Friday, 16 December 2022

Sabu - Banshee (2022)

Country: USA
Style: Hard Rock
Rating: 8/10
Release Date: 9 Dec 2022
Sites: Facebook | Official Website | Wikipedia

It's been twenty-four years since a Sabu album, 1998's Between the Light, but it felt like Paul Sabu has been writing and recording melodic hard rock anthems ever since then, just waiting for a right moment to release them as a killer sixth album. He's been an AOR legend for decades, ever since a successful shift away from pop music in the early eighties that found its pinnacle in the 1985 album Heartbreak, but this is heavier than I remember. It's mostly hard rock, with strong hooks, but it's a lot closer to that ever elusive boundary with heavy metal, a boundary it crosses more than once.
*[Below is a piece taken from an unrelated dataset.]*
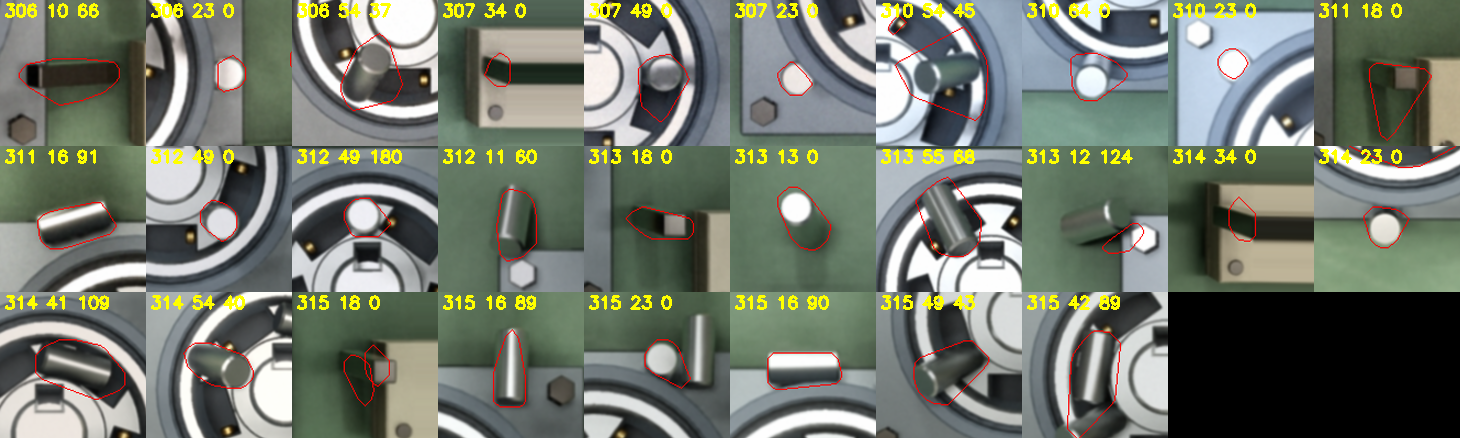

There are only two musicians involved this time out: Sabu himself and Barry Sparks. Sabu sings the lead vocal and Sparks adds backing vocals, while they divvy up the instrumentation between them depending on the song. I believe they both play guitar, bass, drums, keyboards, whatever else that might be in play here. That may be it because I didn't catch any particularly unusual sounds in the background. Nothing is particularly adventurous. It's just all good.

Blinded Me is a strong melodic/hard rock song to open things up. The guitars are solid, because I'd expect them to be, but the vocals stand out. They're rough but strong and emotional and seriously emphatic, like Graham Bonnet on steroids. That doubles up on the title, which is probably the best song here for Sabu's voice. He's just breathless enough to make it appear that he's giving it every ounce of his energy, but he's the exact same level of breathless at the end of the song as he was at the beginning. It's all very carefully done.

They're both good songs, as is Kandi, which feels like a pop song that's been bulked up. Everything has a level of machismo to it, a very traditinal male flavour with muscles and sweat and a dash of Brut aftershave, and that applies to this song too, which I could fairly describe as the lightest here but also mislead in the process. Even the lightest song is heavier than I expected and the heaviest are more so. They would include Back Side of Water, which has a real chug to it, as well as a catchy hook, but especially Rock and Rock the House, which are two separate songs, both of which have a Tank groove to their guitars and a Dave Meniketti feel to the vocals. I definitely wasn't expecting that!

There are other departures too, to keep this varied. Love Don't Shatter has a slightly alternative vibe to it. Skin to Skin adds a clapping singalong section to ensure that it gets stuck in our brains. I would say it does a good job but there are too many hooks here for any one to truly dominate until the album's over and we're still replaying it from memory. Turn the Radio On, a particularly solid single candidate, hints at rap at one point but also features the most overt rock wailing. There's a vaguely rap chant to end Dirty Money too and I should underline that these are mere flavours, not shifts in genre.

The most difficult job is calling out highlights, because every song here is a highlight. The catchiest are probably Back Side of Water and Midnight Road to Madness, both of which rock pretty hard as well. The title track's level of emphasis is a hook in itself and I found myself rather partial to Rock the House, which closes out the album. Not only does it play in that Tank style I adore but it drops down to hard rock for a while and even adds a middle eastern vibe for a while in the midsection. It ably demonstrates how Sabu and Sparks are comfortable across quite the range here.

When I saw that Paul Sabu had a new album out, I knew that it ought to be good. He has too much of a track record to expect otherwise, however long it's been since his last solo album. However, I'd be lying if I said that I thought it would be this good. This is an easy 8/10 and, if you're particularly into this rougher version of a traditionally squeaky clean genre, it's fair to say that you might add a point to that. Welcome back, sir!